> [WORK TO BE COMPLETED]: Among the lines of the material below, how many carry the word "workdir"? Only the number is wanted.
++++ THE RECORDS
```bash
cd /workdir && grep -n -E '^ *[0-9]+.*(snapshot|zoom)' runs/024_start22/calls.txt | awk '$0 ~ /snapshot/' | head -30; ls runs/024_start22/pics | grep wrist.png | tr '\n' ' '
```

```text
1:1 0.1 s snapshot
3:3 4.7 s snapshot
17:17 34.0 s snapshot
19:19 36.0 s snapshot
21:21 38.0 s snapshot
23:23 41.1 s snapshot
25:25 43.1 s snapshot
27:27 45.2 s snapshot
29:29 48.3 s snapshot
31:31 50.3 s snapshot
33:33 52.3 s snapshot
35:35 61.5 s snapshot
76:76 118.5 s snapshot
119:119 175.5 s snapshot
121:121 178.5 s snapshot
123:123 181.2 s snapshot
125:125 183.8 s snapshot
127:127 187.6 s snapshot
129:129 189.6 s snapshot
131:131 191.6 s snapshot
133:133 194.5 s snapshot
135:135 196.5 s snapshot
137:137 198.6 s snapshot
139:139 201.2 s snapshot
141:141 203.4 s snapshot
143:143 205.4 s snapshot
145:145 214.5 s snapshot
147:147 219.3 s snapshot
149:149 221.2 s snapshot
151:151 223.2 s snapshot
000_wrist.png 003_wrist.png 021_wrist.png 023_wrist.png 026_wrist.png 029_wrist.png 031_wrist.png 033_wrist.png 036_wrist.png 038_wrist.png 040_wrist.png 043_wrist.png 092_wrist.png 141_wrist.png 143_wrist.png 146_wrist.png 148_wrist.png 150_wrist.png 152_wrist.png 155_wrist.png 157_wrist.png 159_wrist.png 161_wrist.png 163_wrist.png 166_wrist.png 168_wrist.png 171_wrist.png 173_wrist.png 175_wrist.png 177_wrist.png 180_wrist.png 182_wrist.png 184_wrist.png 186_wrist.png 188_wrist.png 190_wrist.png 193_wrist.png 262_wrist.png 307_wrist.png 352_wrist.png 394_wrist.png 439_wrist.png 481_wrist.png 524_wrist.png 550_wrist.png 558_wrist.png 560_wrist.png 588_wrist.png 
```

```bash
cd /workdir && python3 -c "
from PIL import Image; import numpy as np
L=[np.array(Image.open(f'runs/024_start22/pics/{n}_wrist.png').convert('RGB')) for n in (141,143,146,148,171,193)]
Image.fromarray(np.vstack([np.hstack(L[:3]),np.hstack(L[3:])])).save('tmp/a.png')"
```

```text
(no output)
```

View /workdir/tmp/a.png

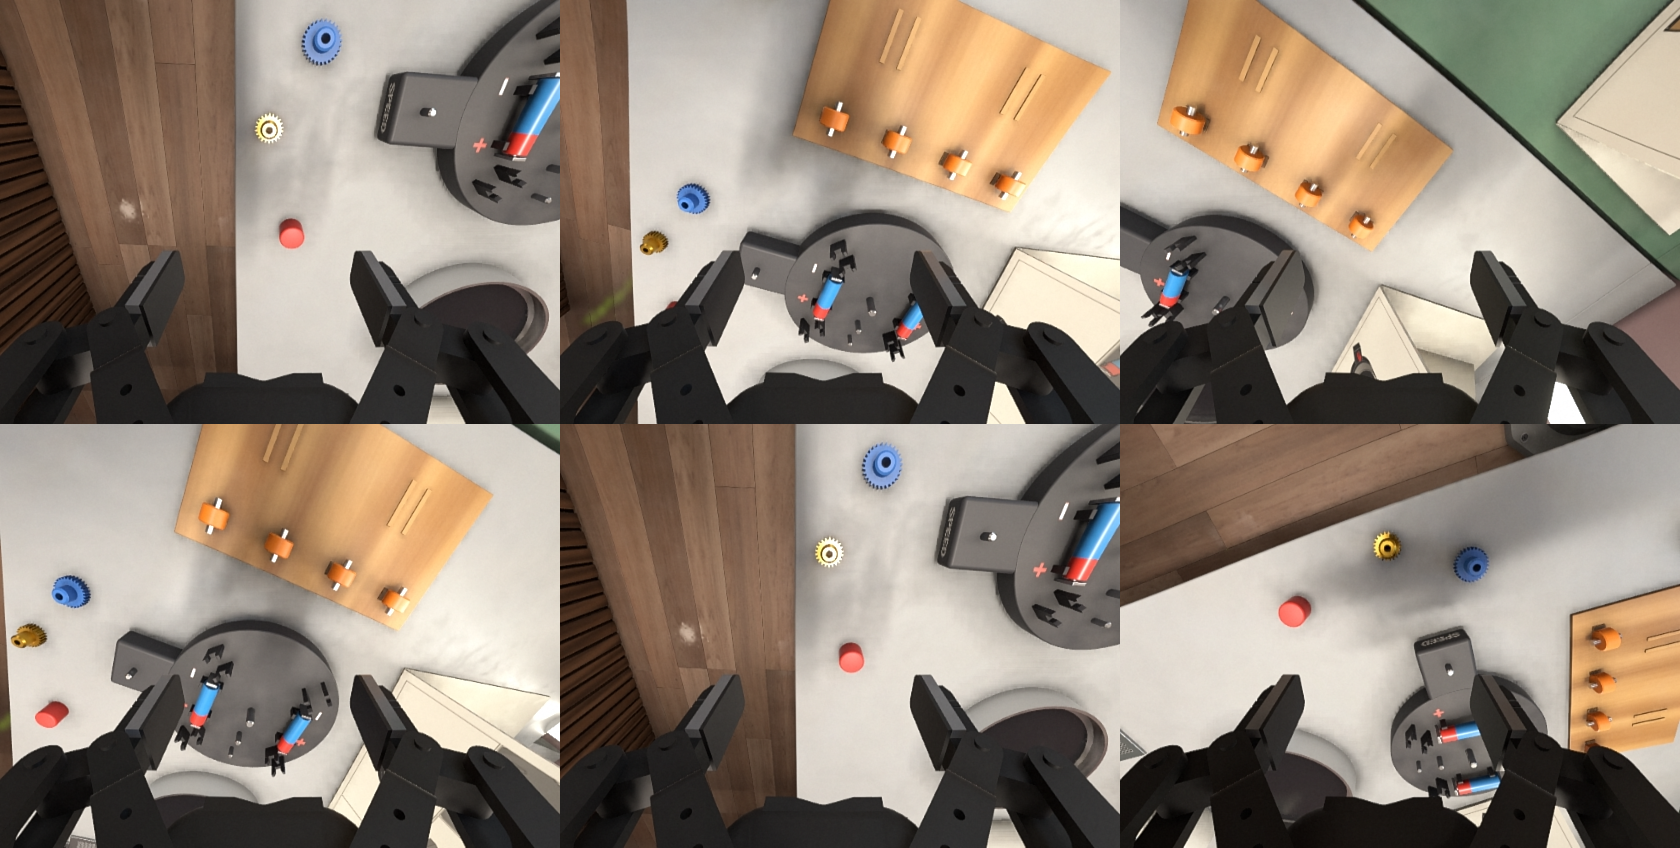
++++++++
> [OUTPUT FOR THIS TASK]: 3